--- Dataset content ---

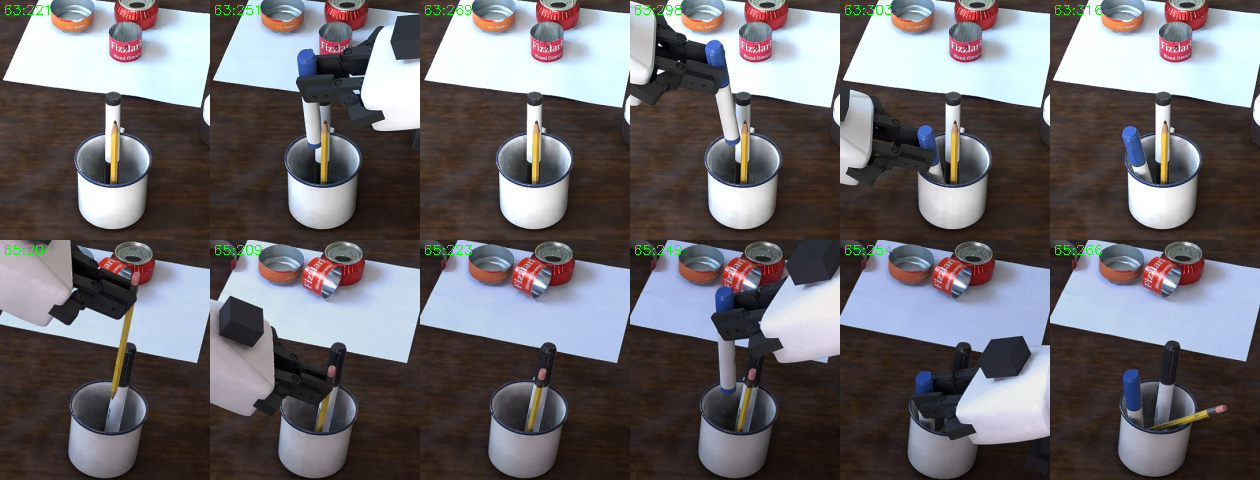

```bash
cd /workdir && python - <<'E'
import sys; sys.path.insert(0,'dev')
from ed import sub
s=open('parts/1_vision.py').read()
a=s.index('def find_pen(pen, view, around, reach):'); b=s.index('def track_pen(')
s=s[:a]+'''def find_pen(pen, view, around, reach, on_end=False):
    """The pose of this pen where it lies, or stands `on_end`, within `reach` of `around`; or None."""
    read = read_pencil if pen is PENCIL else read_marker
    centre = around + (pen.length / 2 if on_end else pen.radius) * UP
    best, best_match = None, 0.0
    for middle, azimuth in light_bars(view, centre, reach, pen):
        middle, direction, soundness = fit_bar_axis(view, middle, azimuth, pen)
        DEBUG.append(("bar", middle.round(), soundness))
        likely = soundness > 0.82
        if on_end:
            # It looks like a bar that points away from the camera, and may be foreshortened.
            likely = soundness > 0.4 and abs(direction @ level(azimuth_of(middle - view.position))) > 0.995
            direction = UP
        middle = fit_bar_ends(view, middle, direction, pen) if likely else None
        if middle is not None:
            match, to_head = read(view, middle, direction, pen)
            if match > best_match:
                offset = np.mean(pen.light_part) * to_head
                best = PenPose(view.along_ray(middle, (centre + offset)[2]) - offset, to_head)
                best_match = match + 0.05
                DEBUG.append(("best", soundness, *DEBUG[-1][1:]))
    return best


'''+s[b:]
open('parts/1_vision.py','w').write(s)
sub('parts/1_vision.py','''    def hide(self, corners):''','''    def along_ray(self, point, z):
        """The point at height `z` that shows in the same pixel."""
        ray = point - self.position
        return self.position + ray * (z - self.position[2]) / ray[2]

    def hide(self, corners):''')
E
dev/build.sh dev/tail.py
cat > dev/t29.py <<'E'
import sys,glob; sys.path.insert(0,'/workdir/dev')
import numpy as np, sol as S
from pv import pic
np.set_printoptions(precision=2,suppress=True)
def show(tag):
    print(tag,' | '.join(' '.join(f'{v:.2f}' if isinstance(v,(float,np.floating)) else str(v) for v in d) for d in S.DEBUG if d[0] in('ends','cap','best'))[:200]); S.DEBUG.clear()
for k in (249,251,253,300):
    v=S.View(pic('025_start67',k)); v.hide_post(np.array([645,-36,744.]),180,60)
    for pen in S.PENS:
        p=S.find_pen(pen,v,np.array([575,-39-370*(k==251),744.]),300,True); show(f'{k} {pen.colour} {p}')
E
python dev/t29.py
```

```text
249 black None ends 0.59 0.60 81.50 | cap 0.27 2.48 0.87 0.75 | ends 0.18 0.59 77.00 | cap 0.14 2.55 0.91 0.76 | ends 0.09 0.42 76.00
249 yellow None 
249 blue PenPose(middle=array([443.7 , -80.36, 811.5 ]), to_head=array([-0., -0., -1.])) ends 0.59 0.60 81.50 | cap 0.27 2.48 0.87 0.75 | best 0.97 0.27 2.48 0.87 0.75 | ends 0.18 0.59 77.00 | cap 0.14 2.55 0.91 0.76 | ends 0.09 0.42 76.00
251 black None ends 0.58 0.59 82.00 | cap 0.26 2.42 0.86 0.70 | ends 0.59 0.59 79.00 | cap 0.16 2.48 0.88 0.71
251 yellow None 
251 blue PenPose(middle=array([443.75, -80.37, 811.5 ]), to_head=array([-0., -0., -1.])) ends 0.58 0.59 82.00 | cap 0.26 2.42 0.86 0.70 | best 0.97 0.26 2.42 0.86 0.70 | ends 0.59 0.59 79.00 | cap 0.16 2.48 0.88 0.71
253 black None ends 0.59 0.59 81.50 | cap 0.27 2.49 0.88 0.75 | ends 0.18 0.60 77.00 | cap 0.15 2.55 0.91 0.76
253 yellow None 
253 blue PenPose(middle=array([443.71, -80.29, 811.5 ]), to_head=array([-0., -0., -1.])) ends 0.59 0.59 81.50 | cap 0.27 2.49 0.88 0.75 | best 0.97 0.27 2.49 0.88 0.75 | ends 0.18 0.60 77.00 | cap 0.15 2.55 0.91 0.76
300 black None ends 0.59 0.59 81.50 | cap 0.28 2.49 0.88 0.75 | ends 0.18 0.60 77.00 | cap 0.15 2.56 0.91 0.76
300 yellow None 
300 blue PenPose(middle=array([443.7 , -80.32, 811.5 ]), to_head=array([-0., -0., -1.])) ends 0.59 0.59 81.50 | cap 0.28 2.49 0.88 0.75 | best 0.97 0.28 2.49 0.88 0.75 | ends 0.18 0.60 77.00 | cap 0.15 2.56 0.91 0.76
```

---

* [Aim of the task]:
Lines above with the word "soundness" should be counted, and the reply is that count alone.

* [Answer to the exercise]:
5